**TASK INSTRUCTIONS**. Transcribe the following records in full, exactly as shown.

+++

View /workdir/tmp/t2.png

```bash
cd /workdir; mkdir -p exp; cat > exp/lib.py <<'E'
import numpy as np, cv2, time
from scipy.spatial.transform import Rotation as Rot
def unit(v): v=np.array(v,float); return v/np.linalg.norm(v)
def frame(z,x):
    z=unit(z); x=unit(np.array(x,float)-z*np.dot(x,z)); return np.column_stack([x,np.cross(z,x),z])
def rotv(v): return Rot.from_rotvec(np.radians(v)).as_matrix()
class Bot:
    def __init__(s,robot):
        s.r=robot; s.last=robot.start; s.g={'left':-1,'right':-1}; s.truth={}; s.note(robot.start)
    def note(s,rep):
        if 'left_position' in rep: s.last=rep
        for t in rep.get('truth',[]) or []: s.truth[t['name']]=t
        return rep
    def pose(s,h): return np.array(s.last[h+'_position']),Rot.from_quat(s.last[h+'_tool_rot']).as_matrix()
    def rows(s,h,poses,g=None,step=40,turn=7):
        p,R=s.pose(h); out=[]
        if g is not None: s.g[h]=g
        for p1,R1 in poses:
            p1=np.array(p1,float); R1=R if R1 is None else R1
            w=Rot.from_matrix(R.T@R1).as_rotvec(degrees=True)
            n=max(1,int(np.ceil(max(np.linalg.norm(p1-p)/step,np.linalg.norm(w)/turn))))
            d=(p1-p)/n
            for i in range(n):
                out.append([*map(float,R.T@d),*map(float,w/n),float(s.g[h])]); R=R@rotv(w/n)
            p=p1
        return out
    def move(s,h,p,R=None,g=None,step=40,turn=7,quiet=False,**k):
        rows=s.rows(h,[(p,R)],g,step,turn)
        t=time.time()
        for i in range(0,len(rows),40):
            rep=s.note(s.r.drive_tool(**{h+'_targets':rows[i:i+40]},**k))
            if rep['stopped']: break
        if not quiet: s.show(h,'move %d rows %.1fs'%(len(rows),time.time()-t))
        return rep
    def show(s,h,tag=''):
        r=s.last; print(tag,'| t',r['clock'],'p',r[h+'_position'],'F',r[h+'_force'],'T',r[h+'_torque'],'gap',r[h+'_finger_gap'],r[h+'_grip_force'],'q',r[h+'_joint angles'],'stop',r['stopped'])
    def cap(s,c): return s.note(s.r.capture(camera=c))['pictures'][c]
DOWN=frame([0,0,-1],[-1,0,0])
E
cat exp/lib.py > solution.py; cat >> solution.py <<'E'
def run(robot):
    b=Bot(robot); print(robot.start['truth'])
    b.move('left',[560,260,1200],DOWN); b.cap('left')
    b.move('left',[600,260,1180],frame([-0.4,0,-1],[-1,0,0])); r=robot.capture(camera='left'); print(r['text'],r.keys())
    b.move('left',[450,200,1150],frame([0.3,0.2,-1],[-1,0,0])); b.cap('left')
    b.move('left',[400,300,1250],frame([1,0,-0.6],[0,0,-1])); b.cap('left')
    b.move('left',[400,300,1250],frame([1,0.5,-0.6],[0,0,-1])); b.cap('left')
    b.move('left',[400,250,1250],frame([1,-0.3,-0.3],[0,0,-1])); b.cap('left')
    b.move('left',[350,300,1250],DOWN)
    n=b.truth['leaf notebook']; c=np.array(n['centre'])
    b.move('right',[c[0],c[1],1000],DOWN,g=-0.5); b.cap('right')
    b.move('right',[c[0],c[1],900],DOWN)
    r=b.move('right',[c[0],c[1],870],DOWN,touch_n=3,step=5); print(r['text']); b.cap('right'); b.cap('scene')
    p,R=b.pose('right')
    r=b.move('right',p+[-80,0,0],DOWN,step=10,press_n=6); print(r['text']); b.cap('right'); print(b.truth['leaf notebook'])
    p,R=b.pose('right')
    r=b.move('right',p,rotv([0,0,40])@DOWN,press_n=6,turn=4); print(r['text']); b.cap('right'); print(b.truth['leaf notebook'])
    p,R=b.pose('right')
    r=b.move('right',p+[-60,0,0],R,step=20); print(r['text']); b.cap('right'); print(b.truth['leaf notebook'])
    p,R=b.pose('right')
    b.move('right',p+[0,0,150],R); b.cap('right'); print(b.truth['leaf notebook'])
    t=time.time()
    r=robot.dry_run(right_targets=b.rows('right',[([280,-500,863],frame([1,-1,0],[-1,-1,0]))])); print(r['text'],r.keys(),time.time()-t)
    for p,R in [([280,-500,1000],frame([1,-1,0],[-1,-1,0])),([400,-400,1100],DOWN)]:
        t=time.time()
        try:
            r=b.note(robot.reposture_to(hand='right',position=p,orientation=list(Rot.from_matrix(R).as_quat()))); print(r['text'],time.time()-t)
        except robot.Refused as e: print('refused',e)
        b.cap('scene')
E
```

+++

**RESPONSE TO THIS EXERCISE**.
View /workdir/tmp/t2.png

```bash
cd /workdir; mkdir -p exp; cat > exp/lib.py <<'E'
import numpy as np, cv2, time
from scipy.spatial.transform import Rotation as Rot
def unit(v): v=np.array(v,float); return v/np.linalg.norm(v)
def frame(z,x):
    z=unit(z); x=unit(np.array(x,float)-z*np.dot(x,z)); return np.column_stack([x,np.cross(z,x),z])
def rotv(v): return Rot.from_rotvec(np.radians(v)).as_matrix()
class Bot:
    def __init__(s,robot):
        s.r=robot; s.last=robot.start; s.g={'left':-1,'right':-1}; s.truth={}; s.note(robot.start)
    def note(s,rep):
        if 'left_position' in rep: s.last=rep
        for t in rep.get('truth',[]) or []: s.truth[t['name']]=t
        return rep
    def pose(s,h): return np.array(s.last[h+'_position']),Rot.from_quat(s.last[h+'_tool_rot']).as_matrix()
    def rows(s,h,poses,g=None,step=40,turn=7):
        p,R=s.pose(h); out=[]
        if g is not None: s.g[h]=g
        for p1,R1 in poses:
            p1=np.array(p1,float); R1=R if R1 is None else R1
            w=Rot.from_matrix(R.T@R1).as_rotvec(degrees=True)
            n=max(1,int(np.ceil(max(np.linalg.norm(p1-p)/step,np.linalg.norm(w)/turn))))
            d=(p1-p)/n
            for i in range(n):
                out.append([*map(float,R.T@d),*map(float,w/n),float(s.g[h])]); R=R@rotv(w/n)
            p=p1
        return out
    def move(s,h,p,R=None,g=None,step=40,turn=7,quiet=False,**k):
        rows=s.rows(h,[(p,R)],g,step,turn)
        t=time.time()
        for i in range(0,len(rows),40):
            rep=s.note(s.r.drive_tool(**{h+'_targets':rows[i:i+40]},**k))
            if rep['stopped']: break
        if not quiet: s.show(h,'move %d rows %.1fs'%(len(rows),time.time()-t))
        return rep
    def show(s,h,tag=''):
        r=s.last; print(tag,'| t',r['clock'],'p',r[h+'_position'],'F',r[h+'_force'],'T',r[h+'_torque'],'gap',r[h+'_finger_gap'],r[h+'_grip_force'],'q',r[h+'_joint angles'],'stop',r['stopped'])
    def cap(s,c): return s.note(s.r.capture(camera=c))['pictures'][c]
DOWN=frame([0,0,-1],[-1,0,0])
E
cat exp/lib.py > solution.py; cat >> solution.py <<'E'
def run(robot):
    b=Bot(robot); print(robot.start['truth'])
    b.move('left',[560,260,1200],DOWN); b.cap('left')
    b.move('left',[600,260,1180],frame([-0.4,0,-1],[-1,0,0])); r=robot.capture(camera='left'); print(r['text'],r.keys())
    b.move('left',[450,200,1150],frame([0.3,0.2,-1],[-1,0,0])); b.cap('left')
    b.move('left',[400,300,1250],frame([1,0,-0.6],[0,0,-1])); b.cap('left')
    b.move('left',[400,300,1250],frame([1,0.5,-0.6],[0,0,-1])); b.cap('left')
    b.move('left',[400,250,1250],frame([1,-0.3,-0.3],[0,0,-1])); b.cap('left')
    b.move('left',[350,300,1250],DOWN)
    n=b.truth['leaf notebook']; c=np.array(n['centre'])
    b.move('right',[c[0],c[1],1000],DOWN,g=-0.5); b.cap('right')
    b.move('right',[c[0],c[1],900],DOWN)
    r=b.move('right',[c[0],c[1],870],DOWN,touch_n=3,step=5); print(r['text']); b.cap('right'); b.cap('scene')
    p,R=b.pose('right')
    r=b.move('right',p+[-80,0,0],DOWN,step=10,press_n=6); print(r['text']); b.cap('right'); print(b.truth['leaf notebook'])
    p,R=b.pose('right')
    r=b.move('right',p,rotv([0,0,40])@DOWN,press_n=6,turn=4); print(r['text']); b.cap('right'); print(b.truth['leaf notebook'])
    p,R=b.pose('right')
    r=b.move('right',p+[-60,0,0],R,step=20); print(r['text']); b.cap('right'); print(b.truth['leaf notebook'])
    p,R=b.pose('right')
    b.move('right',p+[0,0,150],R); b.cap('right'); print(b.truth['leaf notebook'])
    t=time.time()
    r=robot.dry_run(right_targets=b.rows('right',[([280,-500,863],frame([1,-1,0],[-1,-1,0]))])); print(r['text'],r.keys(),time.time()-t)
    for p,R in [([280,-500,1000],frame([1,-1,0],[-1,-1,0])),([400,-400,1100],DOWN)]:
        t=time.time()
        try:
            r=b.note(robot.reposture_to(hand='right',position=p,orientation=list(Rot.from_matrix(R).as_quat()))); print(r['text'],time.time()-t)
        except robot.Refused as e: print('refused',e)
        b.cap('scene')
E
```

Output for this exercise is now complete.